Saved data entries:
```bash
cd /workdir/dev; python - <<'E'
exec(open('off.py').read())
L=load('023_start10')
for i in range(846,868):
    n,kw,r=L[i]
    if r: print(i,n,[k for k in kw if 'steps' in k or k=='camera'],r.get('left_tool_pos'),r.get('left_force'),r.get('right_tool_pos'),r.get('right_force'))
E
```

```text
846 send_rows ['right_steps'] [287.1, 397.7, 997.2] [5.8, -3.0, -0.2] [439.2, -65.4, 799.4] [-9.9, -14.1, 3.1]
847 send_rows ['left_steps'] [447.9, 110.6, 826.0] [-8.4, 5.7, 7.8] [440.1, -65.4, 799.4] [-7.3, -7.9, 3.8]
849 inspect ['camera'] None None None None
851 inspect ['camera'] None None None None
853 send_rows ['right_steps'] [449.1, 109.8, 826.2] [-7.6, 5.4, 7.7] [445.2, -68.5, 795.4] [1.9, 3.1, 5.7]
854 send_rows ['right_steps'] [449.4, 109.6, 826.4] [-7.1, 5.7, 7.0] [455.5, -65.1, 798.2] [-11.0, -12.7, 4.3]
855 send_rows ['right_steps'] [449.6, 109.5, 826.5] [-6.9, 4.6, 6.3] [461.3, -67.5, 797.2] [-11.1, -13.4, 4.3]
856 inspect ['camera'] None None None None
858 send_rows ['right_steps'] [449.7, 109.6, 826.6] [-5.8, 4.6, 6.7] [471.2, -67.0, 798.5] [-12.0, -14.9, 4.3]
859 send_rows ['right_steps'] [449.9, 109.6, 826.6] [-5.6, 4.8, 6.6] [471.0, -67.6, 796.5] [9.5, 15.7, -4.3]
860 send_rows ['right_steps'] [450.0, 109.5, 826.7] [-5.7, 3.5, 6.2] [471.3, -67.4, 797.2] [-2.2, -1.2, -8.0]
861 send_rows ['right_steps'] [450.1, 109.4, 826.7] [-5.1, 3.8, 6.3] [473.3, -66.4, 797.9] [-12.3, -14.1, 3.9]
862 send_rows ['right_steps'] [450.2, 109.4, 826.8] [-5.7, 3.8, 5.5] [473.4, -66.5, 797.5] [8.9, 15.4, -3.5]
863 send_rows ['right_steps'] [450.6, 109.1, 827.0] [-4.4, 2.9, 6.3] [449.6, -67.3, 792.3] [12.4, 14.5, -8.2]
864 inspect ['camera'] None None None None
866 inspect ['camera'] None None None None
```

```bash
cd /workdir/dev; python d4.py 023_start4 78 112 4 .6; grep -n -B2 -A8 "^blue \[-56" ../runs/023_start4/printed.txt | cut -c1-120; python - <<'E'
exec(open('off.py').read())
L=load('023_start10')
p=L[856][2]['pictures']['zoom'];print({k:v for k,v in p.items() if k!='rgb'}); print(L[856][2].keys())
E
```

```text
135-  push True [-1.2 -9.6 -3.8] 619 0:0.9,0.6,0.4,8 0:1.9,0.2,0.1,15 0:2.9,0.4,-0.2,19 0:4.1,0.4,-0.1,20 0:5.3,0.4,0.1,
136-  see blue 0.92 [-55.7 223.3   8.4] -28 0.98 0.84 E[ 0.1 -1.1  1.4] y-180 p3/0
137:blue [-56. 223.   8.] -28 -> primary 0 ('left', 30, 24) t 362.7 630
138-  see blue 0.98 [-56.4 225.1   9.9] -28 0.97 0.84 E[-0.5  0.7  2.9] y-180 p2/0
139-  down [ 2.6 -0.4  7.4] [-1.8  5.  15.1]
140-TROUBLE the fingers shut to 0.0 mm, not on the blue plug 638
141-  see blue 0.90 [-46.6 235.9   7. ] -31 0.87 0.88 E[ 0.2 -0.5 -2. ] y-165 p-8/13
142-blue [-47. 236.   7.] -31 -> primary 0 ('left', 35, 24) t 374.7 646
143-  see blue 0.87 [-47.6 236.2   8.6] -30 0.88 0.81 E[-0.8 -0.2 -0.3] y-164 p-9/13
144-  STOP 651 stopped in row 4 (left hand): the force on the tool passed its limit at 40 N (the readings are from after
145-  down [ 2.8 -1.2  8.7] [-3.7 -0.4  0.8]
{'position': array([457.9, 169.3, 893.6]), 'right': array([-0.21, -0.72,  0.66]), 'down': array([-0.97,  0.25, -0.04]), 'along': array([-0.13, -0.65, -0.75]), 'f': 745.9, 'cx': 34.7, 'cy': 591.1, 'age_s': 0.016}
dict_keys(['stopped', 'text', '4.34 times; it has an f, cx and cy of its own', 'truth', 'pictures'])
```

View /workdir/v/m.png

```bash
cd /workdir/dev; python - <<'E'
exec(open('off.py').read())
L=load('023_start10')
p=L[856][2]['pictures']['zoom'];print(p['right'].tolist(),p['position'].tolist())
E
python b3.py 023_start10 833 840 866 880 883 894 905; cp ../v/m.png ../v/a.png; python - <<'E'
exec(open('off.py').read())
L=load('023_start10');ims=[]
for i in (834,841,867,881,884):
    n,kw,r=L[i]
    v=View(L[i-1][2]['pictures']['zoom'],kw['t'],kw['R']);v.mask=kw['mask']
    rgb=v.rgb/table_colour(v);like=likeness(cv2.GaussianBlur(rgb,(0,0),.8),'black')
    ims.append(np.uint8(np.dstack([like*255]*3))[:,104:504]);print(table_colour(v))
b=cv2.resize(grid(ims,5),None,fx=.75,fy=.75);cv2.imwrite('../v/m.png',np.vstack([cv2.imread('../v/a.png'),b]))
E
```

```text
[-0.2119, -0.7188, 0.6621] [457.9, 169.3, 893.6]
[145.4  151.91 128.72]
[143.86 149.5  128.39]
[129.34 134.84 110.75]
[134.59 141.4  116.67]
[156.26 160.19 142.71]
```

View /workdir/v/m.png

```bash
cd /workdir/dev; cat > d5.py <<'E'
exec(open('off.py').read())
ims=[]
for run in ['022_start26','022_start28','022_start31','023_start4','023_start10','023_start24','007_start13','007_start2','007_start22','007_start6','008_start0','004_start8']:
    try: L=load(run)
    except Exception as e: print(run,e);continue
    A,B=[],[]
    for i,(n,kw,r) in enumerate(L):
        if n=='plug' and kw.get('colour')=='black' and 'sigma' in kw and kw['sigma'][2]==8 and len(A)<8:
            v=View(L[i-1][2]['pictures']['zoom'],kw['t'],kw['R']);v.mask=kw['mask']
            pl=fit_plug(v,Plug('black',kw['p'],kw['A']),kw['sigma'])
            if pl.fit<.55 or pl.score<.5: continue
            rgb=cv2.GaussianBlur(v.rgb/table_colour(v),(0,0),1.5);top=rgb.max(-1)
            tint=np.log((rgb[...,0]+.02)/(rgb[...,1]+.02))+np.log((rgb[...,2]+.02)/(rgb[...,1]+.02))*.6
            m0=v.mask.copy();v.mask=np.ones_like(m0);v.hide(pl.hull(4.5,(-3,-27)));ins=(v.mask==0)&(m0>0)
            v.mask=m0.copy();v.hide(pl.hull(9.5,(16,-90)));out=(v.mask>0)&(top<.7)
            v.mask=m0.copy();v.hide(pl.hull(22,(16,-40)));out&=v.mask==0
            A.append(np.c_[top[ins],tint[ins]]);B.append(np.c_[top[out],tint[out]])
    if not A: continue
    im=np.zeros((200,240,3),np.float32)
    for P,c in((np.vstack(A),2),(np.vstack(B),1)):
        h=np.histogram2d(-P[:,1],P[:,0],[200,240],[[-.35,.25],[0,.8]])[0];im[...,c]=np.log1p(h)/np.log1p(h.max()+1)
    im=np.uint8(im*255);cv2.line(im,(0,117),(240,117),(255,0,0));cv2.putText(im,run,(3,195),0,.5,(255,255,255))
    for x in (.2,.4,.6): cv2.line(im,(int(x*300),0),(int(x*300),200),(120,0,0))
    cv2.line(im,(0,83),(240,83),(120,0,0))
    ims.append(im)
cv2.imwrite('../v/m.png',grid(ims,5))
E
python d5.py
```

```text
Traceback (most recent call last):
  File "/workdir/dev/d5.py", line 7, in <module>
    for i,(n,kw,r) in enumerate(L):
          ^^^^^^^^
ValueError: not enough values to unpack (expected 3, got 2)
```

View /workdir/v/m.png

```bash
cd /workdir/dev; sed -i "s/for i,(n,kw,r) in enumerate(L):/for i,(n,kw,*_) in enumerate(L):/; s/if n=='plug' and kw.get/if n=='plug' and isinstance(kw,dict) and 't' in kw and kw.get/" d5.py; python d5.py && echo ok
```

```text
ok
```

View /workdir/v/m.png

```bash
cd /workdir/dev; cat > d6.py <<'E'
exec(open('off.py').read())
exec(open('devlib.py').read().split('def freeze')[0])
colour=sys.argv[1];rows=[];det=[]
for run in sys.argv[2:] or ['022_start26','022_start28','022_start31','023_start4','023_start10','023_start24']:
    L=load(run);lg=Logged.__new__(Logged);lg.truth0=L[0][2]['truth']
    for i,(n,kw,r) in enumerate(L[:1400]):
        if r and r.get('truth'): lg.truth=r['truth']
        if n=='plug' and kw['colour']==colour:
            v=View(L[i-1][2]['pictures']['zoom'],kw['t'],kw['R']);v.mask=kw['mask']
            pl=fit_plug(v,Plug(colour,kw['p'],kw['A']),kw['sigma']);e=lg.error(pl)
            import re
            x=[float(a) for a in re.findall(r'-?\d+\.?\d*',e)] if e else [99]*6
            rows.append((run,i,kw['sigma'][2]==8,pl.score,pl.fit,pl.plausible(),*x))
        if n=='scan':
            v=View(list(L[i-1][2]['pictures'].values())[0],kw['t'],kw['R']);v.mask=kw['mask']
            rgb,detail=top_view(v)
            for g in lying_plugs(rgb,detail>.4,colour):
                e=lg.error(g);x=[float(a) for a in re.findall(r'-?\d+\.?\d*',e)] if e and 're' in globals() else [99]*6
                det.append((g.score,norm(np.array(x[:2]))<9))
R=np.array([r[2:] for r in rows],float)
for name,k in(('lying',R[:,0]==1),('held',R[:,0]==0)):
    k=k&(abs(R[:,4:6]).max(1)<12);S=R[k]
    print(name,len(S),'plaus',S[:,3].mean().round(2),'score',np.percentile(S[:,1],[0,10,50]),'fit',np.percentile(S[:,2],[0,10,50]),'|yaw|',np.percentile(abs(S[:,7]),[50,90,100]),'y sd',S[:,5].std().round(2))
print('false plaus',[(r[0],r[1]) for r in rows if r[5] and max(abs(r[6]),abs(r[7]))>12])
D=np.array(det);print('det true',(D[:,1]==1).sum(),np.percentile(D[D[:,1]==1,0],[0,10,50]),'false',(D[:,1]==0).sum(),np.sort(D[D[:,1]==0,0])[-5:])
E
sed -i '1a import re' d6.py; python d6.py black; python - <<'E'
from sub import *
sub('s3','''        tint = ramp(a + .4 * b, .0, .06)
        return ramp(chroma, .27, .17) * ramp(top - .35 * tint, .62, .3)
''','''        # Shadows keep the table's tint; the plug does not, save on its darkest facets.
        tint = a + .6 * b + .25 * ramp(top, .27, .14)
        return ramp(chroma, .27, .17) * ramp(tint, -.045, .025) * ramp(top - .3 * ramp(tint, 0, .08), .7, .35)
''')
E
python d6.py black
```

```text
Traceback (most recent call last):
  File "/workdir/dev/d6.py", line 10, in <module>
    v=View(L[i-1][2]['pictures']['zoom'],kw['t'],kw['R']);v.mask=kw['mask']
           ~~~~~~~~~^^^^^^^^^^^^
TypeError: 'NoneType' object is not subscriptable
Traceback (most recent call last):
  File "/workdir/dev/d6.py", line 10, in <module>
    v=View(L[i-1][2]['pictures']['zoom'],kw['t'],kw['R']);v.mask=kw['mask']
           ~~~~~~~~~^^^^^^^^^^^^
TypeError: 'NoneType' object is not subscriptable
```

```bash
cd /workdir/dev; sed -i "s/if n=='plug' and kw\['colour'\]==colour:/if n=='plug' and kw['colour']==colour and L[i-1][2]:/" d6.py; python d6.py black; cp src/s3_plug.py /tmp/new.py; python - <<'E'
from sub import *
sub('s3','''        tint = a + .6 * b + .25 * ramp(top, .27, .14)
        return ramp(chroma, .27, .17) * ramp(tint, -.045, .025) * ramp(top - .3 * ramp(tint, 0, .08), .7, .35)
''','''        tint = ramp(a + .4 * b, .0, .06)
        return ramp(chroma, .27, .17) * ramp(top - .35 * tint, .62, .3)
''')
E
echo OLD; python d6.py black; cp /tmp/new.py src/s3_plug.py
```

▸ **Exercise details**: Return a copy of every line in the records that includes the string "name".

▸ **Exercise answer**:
for name,k in(('lying',R[:,0]==1),('held',R[:,0]==0)):
    print(name,len(S),'plaus',S[:,3].mean().round(2),'score',np.percentile(S[:,1],[0,10,50]),'fit',np.percentile(S[:,2],[0,10,50]),'|yaw|',np.percentile(abs(S[:,7]),[50,90,100]),'y sd',S[:,5].std().round(2))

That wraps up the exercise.